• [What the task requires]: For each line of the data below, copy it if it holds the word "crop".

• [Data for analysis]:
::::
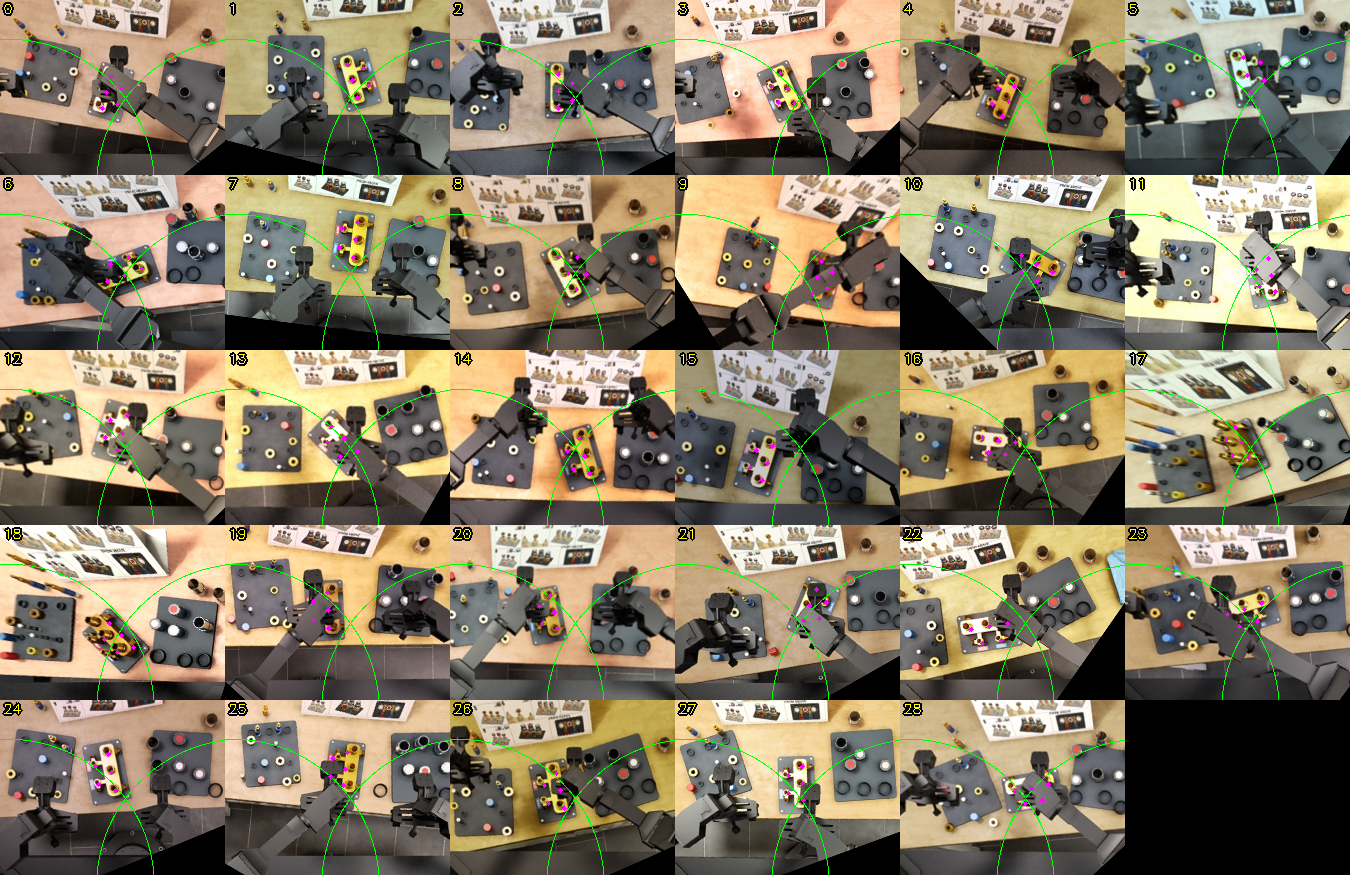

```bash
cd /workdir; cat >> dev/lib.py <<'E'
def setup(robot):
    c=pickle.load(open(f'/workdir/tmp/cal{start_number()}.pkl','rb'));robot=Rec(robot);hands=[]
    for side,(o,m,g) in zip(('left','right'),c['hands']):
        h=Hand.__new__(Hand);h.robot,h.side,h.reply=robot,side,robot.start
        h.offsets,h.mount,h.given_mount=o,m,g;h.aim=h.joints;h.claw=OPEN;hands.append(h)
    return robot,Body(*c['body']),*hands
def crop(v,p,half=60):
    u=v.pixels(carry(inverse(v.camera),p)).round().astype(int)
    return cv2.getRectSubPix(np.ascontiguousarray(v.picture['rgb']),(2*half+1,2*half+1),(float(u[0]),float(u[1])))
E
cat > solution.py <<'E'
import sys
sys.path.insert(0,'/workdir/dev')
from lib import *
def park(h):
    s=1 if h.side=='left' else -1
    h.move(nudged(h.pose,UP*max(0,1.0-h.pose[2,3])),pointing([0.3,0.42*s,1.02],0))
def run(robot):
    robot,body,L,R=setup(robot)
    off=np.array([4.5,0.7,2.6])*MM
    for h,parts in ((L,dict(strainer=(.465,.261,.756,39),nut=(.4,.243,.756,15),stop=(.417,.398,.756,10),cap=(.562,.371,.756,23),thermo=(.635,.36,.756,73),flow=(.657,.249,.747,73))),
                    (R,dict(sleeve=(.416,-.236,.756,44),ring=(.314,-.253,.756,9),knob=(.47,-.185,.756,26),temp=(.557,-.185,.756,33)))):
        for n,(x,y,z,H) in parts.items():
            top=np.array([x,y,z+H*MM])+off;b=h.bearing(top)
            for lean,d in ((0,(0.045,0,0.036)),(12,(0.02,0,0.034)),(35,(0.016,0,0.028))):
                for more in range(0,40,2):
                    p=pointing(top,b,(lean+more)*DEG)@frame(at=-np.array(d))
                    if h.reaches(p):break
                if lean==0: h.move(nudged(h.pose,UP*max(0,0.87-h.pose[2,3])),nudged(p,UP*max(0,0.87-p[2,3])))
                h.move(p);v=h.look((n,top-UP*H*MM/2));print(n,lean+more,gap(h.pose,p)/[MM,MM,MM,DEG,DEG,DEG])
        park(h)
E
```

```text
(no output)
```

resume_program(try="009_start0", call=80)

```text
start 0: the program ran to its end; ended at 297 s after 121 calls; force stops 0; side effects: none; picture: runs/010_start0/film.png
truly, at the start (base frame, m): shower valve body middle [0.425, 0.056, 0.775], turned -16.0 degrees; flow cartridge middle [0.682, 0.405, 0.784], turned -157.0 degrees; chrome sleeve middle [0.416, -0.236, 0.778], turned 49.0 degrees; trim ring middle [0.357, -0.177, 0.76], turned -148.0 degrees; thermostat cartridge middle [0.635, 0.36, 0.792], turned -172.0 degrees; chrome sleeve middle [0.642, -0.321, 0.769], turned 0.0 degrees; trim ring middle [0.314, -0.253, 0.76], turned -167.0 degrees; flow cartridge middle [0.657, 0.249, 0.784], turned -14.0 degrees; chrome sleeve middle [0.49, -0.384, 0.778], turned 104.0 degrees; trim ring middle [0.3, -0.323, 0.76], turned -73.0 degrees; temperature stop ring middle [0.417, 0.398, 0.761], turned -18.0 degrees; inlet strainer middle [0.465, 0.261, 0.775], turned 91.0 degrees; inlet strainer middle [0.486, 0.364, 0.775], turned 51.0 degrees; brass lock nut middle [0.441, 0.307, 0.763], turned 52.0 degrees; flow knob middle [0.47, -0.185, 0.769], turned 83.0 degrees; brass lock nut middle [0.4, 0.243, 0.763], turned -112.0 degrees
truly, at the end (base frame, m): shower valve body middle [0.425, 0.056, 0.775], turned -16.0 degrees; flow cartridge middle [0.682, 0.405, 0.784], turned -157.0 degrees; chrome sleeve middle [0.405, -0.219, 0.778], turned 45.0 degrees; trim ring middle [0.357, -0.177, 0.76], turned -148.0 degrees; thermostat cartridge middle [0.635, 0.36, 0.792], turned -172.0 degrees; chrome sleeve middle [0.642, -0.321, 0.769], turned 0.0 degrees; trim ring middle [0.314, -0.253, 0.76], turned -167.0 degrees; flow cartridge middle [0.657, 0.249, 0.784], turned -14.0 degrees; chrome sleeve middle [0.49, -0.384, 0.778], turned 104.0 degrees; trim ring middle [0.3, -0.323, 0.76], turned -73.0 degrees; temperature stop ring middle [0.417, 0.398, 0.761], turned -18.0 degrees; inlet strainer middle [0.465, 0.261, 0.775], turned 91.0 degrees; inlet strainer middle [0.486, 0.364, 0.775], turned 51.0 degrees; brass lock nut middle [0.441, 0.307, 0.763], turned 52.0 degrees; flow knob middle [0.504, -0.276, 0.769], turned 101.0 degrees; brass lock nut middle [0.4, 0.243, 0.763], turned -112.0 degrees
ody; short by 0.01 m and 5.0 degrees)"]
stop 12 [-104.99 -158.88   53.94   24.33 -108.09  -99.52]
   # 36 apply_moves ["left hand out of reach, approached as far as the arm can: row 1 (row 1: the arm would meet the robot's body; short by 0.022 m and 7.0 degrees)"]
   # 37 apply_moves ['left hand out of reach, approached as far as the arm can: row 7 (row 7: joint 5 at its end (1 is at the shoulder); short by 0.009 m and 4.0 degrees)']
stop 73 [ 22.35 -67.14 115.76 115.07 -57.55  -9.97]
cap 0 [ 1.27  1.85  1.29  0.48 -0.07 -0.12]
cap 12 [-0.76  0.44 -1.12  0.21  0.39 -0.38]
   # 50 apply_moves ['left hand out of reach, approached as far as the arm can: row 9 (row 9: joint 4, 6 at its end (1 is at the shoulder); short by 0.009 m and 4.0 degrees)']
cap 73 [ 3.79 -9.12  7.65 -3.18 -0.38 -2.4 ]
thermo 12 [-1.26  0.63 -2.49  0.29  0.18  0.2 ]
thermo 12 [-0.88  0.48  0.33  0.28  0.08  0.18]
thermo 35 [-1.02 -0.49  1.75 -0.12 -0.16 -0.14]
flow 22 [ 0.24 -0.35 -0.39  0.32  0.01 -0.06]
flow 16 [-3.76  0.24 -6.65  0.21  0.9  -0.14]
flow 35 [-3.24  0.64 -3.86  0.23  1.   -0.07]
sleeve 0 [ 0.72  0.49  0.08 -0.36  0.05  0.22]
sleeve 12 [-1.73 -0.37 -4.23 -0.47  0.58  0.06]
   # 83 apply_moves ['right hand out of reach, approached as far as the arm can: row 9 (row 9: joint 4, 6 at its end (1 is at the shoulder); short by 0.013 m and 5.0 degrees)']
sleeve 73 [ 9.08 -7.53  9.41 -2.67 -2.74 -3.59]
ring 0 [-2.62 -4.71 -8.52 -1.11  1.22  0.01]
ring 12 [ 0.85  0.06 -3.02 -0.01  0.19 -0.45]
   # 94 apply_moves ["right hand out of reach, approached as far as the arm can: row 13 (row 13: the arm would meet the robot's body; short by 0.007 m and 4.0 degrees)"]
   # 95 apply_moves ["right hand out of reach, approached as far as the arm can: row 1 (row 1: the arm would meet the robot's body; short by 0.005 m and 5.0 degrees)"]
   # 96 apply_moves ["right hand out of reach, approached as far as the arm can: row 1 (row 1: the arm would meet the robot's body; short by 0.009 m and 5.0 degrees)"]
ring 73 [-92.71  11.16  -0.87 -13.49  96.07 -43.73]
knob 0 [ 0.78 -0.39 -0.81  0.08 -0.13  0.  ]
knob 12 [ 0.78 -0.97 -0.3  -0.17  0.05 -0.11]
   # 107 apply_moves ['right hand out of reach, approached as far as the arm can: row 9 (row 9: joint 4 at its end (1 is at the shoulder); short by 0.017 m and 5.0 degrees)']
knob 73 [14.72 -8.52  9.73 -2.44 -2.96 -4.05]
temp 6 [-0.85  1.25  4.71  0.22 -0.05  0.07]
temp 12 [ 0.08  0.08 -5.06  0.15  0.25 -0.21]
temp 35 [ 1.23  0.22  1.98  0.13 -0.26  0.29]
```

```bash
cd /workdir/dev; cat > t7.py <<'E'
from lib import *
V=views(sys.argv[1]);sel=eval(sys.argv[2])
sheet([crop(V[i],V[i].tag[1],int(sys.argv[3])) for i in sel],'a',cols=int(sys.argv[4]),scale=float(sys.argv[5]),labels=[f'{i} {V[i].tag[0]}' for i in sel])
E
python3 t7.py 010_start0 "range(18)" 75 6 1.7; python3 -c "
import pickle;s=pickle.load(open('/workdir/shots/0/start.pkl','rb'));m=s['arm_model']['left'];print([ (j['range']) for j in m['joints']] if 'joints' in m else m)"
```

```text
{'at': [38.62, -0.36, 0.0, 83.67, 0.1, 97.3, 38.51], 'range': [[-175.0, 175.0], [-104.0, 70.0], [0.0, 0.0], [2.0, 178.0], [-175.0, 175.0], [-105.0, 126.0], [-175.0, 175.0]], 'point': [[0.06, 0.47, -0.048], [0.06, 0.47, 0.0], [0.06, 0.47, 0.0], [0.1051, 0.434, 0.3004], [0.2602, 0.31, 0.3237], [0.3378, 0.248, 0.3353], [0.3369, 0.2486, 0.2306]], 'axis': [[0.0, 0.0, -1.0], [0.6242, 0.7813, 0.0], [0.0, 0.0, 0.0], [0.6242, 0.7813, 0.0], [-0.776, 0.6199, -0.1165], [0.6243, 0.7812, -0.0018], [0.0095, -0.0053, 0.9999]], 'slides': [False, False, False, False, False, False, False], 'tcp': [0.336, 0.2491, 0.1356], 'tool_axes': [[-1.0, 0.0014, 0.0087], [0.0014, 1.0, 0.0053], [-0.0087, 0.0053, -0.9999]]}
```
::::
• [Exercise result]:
def crop(v,p,half=60):
sheet([crop(V[i],V[i].tag[1],int(sys.argv[3])) for i in sel],'a',cols=int(sys.argv[4]),scale=float(sys.argv[5]),labels=[f'{i} {V[i].tag[0]}' for i in sel])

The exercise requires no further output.